Ну, скажем, известный нам первый «бунт» Коли Рубцова. По одной версии хозяйка Ульяновская потеряла карточки, а заявила, что их украл Коля Рубцов. По другой – сама Галя Рубцова послала шестилетнего мальчика в магазин «у Екатерины», а он их потерял. Она его сильно отругала. Есть и другие подробности этой истории. Но что делает шестилетний Коля?!. Он убегает из дома! Галина Михайловна приводила, опять-таки, разные данные об этом факте.
 
Например, рассказывала, что Коли не было дома неделю.

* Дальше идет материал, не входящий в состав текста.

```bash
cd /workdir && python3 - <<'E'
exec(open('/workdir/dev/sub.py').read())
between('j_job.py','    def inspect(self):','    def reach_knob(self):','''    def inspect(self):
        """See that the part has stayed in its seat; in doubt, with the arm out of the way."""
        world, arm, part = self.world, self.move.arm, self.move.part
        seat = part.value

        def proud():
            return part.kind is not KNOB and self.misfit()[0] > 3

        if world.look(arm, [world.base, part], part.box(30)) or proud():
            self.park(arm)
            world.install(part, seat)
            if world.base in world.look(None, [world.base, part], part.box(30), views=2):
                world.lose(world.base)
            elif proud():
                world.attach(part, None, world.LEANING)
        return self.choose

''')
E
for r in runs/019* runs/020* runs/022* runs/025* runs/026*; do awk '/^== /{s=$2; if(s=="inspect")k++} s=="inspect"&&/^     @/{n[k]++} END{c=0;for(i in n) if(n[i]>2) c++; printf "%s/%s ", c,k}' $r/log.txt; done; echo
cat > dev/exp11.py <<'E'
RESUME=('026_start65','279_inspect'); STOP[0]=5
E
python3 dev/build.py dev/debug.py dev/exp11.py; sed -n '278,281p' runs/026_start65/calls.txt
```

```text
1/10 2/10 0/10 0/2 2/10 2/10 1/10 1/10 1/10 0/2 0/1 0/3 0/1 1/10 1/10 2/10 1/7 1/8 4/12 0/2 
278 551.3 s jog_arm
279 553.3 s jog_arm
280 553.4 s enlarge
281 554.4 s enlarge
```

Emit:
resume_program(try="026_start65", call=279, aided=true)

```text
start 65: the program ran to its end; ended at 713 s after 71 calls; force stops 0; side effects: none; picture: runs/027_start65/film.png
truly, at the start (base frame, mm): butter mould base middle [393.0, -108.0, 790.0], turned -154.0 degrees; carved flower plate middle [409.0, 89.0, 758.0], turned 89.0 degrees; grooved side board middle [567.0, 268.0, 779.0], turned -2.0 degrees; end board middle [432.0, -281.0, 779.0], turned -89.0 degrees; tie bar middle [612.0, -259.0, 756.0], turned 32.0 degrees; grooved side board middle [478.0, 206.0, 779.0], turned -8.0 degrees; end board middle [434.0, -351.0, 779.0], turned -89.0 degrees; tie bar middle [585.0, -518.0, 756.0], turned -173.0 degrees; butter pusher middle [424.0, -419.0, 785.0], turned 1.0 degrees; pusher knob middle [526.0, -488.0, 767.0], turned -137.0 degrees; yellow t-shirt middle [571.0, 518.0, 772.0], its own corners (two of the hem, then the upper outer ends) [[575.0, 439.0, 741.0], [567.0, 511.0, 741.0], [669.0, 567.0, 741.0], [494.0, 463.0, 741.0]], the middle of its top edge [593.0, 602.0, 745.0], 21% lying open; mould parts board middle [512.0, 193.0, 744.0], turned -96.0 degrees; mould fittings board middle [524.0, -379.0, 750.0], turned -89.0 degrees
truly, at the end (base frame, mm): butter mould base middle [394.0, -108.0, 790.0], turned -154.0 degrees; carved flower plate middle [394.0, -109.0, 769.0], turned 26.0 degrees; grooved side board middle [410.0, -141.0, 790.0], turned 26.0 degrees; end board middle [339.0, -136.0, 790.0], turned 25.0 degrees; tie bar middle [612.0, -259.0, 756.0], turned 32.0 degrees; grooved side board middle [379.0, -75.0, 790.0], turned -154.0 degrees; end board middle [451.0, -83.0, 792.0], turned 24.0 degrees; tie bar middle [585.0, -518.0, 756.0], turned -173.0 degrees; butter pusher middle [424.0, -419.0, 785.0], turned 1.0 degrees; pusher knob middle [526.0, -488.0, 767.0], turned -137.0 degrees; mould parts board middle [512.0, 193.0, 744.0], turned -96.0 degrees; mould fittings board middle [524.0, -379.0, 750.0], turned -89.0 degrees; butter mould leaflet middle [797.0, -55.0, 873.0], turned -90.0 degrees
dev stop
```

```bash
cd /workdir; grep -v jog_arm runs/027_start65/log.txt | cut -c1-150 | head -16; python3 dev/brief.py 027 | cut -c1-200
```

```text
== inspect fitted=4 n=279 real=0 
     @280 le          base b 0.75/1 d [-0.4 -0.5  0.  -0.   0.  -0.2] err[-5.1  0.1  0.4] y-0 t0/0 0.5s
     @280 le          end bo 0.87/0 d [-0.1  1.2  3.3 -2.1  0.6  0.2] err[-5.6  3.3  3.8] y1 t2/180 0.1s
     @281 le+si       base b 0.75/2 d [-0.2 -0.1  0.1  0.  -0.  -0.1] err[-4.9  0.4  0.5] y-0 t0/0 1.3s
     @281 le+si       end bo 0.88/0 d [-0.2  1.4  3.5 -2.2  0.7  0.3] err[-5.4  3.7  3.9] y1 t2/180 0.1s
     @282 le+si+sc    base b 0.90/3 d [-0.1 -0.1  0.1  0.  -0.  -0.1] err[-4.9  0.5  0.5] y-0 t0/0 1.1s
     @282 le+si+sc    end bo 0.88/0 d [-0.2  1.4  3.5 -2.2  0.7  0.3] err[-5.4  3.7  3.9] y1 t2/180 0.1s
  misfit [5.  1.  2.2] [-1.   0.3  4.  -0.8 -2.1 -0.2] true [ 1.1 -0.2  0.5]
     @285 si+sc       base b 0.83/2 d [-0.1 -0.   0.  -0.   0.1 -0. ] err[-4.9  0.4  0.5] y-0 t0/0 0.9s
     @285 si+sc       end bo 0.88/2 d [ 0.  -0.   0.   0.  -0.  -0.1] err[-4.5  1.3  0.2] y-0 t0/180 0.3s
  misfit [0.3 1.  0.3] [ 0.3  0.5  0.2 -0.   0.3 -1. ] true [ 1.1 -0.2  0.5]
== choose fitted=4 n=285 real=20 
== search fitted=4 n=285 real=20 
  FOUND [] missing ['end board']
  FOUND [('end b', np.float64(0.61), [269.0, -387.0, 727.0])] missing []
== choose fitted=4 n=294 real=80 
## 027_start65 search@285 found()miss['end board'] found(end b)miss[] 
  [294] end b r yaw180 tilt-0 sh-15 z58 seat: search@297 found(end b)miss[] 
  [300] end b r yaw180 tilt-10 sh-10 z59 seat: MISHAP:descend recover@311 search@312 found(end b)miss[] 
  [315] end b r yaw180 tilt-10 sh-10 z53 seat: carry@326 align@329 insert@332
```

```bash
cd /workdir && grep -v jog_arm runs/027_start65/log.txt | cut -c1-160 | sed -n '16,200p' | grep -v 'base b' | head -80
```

Она заявила в милицию, пришёл следователь с собакой, и собака нашла мальчика где-то в лесу, «под ёлкой»! Ну да, через семь дней собака найдёт следы в городе, в котором улицы затоптаны тысячами ног… Правда, я не знаю, может быть, есть и такие гениальные собаки!.. 
Тут же появляется легенда о том, что Коля в этом «побеге» сочинил своё первое стихотворение: 

Вспомню, как жили мы 
С мамой родною –
Всегда в веселье и в тепле…

Стихотворение длинное, со многими подробностями из той жизни. По словам Галины Рубцовой, она его записала вслед за Колей ещё в 1942 году. И оно – вот ведь чудо из чудес! – каким-то образом сохранилось (оригинала, впрочем, никто не видел). Просто надо знать, что сама-то Галина Михайловна вела очень подвижный образ жизни, много перемещалась по области, потом лишь оказалась в Череповце. Предположить, что сохранился именно этот листок из школьной тетрадки, скажем так, это из области ненаучной фантастики. Мне уже приходилось высказывать обоснованные сомнения в авторстве именно этого стихотворения. Хотя его по-прежнему много цитируют. Ну, что сделать, если кто-то легенды о Николае Рубцове ценит выше, чем правду жизни.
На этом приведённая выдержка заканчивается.